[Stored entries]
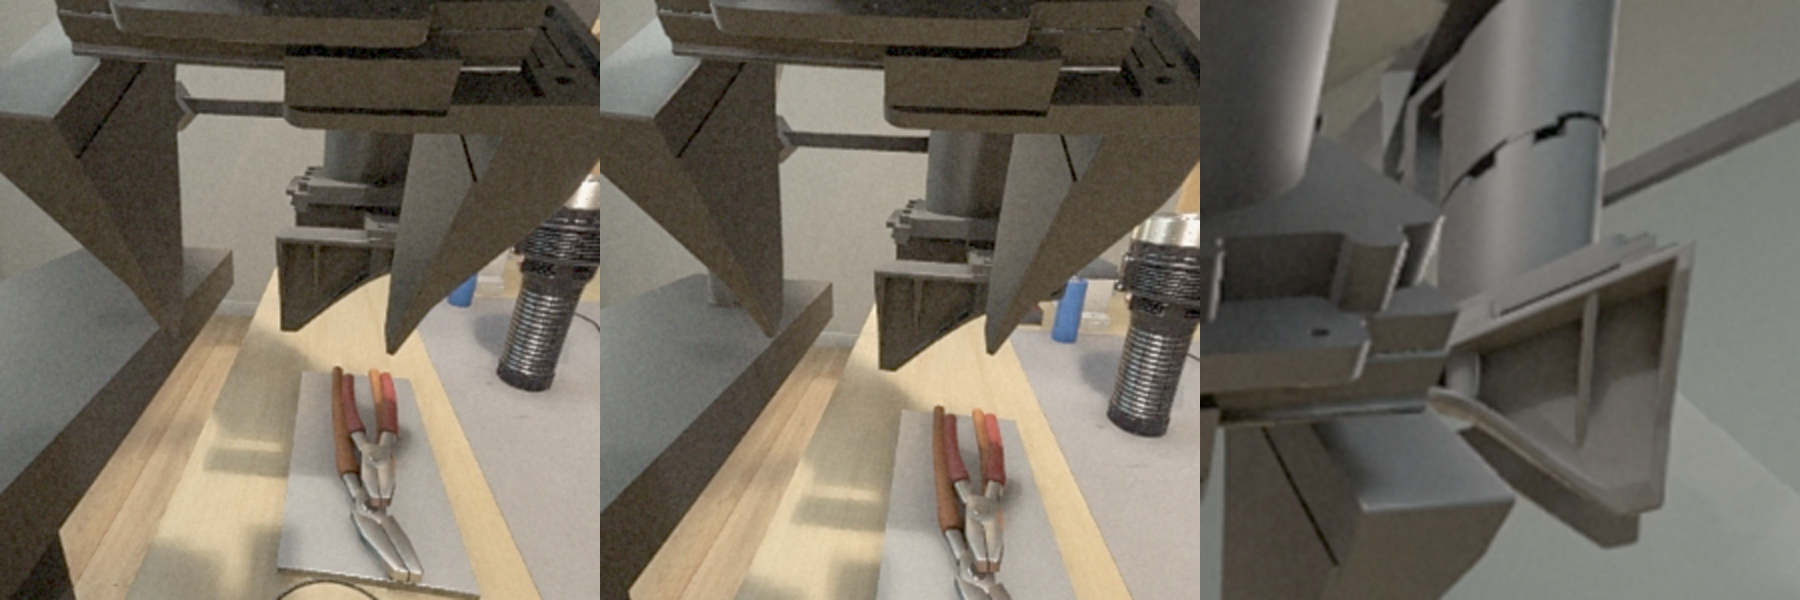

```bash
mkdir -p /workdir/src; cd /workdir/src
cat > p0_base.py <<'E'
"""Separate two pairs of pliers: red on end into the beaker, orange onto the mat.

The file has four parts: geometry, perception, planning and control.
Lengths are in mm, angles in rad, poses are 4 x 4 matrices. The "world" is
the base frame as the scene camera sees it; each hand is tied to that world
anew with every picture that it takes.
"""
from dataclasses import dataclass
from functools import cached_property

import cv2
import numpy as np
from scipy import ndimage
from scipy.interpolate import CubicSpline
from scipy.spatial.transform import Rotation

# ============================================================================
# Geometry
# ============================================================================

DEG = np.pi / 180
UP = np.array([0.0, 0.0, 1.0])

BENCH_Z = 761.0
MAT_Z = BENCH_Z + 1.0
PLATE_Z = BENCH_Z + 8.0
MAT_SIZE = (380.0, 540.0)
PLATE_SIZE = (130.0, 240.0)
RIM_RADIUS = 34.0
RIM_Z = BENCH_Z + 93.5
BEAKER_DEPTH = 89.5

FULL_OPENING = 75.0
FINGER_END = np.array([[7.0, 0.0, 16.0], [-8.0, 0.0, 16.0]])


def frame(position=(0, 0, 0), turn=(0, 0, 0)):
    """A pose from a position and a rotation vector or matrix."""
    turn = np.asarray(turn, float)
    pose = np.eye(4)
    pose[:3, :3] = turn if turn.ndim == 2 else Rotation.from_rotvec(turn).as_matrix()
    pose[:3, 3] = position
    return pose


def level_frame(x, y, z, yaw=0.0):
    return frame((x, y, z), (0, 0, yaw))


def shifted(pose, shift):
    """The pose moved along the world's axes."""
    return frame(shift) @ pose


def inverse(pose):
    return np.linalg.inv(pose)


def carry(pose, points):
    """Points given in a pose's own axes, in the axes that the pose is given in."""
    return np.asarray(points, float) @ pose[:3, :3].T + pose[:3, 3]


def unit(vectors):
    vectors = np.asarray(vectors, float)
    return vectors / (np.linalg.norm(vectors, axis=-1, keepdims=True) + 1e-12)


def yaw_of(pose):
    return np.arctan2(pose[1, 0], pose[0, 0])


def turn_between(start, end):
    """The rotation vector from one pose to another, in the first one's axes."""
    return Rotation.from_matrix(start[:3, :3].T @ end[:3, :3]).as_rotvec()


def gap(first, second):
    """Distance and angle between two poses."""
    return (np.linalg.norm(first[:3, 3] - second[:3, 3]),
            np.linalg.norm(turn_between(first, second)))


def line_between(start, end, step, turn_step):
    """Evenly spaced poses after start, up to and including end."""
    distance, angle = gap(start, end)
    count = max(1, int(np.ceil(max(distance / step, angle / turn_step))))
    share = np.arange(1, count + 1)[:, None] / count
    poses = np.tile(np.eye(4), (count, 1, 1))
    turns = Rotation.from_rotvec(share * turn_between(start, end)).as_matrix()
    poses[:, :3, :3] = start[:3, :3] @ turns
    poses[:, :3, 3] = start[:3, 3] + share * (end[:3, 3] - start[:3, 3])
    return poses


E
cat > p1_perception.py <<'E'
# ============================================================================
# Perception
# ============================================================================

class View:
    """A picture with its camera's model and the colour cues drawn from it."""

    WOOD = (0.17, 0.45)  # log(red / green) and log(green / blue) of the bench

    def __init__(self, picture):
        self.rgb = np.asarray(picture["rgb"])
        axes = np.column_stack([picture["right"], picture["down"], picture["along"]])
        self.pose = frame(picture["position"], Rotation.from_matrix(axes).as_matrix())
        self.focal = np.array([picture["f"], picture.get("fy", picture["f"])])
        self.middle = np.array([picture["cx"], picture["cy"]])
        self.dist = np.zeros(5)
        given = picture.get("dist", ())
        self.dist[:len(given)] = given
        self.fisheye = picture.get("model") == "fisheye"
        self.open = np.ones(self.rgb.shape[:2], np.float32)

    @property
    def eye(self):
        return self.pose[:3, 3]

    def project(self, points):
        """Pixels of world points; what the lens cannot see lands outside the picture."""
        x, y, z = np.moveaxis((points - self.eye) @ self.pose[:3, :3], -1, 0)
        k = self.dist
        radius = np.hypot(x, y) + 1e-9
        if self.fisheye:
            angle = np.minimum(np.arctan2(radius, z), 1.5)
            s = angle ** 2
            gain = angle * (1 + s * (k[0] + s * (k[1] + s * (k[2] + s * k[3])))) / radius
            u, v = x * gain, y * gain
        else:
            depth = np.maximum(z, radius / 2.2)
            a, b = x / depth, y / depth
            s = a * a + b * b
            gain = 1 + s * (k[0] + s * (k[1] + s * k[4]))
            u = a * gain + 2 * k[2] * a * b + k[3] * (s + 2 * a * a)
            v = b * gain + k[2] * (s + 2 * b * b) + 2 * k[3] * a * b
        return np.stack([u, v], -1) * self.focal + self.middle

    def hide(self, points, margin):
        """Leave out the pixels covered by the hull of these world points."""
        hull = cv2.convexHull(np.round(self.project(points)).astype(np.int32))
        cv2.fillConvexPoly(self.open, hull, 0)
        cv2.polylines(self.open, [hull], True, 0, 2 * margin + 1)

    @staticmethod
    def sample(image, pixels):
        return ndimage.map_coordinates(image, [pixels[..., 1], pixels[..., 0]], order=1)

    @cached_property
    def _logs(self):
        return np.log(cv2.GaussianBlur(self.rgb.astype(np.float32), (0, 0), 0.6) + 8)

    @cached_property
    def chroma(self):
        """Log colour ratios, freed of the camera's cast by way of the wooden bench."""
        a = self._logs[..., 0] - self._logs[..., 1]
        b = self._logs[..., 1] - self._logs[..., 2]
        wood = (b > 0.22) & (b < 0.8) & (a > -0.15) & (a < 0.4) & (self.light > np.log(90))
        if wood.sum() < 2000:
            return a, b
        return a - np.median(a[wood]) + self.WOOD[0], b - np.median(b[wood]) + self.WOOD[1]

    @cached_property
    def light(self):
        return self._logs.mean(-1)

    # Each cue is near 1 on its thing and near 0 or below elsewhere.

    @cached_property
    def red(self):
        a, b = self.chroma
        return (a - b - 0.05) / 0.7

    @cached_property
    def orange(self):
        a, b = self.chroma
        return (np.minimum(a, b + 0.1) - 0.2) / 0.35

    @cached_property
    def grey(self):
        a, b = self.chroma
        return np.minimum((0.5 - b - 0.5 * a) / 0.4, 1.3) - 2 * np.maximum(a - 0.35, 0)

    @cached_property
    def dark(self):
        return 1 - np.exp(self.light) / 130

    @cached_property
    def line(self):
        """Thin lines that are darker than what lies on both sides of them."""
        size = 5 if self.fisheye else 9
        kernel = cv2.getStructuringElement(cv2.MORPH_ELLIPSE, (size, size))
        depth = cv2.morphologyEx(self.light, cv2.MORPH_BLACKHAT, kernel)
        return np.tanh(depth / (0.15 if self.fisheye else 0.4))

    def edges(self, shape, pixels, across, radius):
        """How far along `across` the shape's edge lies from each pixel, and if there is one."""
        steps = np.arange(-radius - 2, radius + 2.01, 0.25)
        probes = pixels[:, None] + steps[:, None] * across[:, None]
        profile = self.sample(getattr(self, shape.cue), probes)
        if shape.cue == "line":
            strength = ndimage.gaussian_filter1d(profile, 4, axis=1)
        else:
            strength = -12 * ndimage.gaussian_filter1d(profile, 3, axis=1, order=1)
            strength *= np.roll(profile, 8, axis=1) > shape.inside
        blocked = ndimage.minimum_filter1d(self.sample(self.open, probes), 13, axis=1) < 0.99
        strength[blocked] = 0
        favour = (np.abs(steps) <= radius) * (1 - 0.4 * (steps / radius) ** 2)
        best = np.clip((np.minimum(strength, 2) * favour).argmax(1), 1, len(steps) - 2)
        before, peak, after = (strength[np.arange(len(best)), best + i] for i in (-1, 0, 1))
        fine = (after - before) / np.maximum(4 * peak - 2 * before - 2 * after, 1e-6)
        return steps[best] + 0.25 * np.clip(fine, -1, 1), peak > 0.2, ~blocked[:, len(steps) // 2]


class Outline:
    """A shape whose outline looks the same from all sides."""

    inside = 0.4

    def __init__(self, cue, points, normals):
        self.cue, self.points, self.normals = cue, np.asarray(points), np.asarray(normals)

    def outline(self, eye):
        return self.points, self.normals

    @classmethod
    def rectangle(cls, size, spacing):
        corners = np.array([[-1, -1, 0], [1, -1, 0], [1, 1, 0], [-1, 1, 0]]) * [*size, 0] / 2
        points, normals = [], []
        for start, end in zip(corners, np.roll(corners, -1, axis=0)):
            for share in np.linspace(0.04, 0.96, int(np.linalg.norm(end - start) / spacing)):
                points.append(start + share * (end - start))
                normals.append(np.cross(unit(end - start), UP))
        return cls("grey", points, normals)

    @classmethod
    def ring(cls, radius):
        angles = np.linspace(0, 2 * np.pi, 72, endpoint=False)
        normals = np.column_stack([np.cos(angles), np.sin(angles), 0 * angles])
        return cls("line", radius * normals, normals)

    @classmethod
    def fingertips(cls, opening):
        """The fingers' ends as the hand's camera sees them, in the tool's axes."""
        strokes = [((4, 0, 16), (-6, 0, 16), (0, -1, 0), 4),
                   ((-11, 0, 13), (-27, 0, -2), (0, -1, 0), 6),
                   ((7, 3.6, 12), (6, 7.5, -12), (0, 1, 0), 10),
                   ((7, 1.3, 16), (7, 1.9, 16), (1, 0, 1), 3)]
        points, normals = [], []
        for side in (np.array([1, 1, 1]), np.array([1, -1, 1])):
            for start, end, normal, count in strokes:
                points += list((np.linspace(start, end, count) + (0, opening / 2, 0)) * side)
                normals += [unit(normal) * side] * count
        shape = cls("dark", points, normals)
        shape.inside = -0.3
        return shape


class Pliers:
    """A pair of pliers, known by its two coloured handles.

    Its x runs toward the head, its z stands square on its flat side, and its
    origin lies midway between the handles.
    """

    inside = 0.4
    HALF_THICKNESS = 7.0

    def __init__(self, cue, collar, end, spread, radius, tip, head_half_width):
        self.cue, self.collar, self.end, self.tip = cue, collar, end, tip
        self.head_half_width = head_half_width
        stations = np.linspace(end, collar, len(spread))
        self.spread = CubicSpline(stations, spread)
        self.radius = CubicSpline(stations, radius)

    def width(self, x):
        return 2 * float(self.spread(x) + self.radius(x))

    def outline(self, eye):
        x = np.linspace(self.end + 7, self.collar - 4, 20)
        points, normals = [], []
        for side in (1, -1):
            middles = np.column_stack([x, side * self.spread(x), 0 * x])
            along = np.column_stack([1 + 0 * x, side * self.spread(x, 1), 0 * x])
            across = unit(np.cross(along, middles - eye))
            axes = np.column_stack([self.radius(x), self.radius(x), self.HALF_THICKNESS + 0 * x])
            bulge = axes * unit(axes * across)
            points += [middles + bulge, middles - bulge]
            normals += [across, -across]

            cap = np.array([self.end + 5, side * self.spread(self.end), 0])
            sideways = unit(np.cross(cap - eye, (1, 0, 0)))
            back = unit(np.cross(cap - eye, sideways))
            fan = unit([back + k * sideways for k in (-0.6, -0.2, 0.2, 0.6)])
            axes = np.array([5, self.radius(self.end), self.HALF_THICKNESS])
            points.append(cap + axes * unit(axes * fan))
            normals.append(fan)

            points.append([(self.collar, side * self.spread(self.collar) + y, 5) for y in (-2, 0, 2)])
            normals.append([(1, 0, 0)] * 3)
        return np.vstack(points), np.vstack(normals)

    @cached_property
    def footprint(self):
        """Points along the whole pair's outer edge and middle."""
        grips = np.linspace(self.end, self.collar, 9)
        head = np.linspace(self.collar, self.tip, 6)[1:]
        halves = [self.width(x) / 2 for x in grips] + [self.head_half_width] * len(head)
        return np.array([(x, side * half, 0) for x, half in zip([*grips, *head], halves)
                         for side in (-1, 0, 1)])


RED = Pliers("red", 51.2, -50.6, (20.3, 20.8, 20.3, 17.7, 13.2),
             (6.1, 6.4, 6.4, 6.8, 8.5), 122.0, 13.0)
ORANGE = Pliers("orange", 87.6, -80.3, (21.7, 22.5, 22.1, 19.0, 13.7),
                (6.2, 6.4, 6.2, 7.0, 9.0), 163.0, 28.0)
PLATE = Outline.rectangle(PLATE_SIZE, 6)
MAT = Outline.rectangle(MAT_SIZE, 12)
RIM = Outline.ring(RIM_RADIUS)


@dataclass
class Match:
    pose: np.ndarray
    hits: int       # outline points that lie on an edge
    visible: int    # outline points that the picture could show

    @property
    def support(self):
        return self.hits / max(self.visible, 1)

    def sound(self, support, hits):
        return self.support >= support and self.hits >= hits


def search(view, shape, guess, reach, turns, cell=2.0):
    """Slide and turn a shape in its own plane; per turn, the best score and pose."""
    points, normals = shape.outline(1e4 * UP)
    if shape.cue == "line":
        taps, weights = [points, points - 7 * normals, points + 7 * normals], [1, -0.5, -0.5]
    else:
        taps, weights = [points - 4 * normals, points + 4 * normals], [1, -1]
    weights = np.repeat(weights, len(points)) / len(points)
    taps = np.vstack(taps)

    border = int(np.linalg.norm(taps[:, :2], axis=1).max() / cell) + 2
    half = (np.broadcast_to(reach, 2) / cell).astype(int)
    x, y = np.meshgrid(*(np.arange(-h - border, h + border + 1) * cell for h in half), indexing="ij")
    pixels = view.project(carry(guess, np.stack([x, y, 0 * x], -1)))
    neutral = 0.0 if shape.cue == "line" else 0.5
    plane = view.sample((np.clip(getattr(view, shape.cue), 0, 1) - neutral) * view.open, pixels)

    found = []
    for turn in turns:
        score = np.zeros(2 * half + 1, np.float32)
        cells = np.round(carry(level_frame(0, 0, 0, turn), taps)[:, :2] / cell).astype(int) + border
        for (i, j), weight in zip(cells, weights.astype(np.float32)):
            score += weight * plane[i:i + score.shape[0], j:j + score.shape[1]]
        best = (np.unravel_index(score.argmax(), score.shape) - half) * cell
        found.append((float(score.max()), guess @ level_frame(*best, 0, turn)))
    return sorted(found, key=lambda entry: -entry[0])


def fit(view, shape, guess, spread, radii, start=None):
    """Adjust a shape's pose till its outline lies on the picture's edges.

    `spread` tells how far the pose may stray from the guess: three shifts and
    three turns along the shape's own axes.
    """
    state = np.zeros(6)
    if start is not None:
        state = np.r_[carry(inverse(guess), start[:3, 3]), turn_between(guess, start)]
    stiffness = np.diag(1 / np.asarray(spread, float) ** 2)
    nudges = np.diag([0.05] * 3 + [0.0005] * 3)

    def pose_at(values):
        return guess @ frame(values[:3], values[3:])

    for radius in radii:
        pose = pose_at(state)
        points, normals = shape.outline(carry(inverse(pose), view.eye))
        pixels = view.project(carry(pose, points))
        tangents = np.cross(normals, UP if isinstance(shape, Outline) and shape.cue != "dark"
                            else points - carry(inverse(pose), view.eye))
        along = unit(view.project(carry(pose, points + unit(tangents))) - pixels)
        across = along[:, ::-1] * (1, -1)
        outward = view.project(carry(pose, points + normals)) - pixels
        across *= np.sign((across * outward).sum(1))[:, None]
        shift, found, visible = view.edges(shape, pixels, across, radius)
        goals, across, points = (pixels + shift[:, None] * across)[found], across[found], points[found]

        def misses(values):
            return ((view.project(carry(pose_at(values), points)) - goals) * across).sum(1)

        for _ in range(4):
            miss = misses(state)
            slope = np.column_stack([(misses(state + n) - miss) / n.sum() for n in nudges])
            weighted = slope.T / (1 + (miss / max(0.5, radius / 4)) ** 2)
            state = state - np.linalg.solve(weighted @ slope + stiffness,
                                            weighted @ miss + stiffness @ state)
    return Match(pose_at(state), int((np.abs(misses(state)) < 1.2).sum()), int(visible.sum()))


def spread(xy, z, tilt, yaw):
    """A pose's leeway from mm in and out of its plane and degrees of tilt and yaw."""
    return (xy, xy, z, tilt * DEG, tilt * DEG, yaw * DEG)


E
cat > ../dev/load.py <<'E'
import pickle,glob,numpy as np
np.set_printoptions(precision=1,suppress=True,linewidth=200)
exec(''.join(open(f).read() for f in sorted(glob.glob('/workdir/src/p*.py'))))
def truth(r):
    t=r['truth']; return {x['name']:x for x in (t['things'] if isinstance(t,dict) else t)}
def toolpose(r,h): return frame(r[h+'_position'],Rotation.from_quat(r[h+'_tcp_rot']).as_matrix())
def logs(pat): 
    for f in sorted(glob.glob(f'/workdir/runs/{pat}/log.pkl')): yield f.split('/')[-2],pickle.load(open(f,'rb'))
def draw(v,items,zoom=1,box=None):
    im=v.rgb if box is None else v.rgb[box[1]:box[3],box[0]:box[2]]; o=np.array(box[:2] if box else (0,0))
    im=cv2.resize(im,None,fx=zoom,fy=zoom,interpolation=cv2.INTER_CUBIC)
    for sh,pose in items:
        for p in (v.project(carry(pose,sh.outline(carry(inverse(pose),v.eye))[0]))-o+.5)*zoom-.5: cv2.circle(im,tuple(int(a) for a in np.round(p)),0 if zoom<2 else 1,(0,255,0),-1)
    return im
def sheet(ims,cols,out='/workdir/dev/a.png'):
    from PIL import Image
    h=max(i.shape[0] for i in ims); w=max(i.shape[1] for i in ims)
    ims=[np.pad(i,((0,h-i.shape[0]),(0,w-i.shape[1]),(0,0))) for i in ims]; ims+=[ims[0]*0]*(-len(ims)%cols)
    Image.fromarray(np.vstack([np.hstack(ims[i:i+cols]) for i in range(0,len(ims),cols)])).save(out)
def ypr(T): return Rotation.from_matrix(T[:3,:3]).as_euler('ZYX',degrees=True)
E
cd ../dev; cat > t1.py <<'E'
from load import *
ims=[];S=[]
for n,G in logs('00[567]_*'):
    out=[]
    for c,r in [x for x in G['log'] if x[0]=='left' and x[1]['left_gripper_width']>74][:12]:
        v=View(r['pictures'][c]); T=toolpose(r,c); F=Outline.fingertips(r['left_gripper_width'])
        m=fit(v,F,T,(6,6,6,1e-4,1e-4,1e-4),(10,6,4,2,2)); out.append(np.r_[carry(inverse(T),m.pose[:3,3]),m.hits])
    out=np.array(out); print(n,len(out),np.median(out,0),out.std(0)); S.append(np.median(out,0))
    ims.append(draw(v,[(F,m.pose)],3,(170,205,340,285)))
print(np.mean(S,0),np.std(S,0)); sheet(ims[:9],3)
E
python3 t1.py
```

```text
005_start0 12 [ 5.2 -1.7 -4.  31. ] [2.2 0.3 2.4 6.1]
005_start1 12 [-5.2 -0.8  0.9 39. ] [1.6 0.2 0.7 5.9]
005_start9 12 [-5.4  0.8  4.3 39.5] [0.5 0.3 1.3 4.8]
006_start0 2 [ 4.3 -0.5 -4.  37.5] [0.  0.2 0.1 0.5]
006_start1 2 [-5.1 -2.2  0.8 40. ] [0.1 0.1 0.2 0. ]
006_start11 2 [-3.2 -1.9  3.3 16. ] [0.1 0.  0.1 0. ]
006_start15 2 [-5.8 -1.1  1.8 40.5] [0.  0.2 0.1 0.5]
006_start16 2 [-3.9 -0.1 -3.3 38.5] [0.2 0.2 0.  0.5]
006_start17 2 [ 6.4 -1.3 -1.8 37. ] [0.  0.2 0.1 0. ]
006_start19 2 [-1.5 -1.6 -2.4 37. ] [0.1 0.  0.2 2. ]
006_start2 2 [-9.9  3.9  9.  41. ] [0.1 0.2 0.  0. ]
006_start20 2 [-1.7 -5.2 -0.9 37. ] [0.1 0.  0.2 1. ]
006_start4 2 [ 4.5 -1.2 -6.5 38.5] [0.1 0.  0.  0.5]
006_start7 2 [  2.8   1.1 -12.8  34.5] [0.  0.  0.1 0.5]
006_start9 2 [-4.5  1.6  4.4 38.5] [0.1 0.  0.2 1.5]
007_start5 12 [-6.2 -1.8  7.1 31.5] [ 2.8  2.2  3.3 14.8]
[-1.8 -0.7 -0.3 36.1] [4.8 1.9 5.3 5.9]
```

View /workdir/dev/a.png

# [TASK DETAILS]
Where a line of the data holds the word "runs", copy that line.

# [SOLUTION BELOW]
    Its x runs toward the head, its z stands square on its flat side, and its
    for f in sorted(glob.glob(f'/workdir/runs/{pat}/log.pkl')): yield f.split('/')[-2],pickle.load(open(f,'rb'))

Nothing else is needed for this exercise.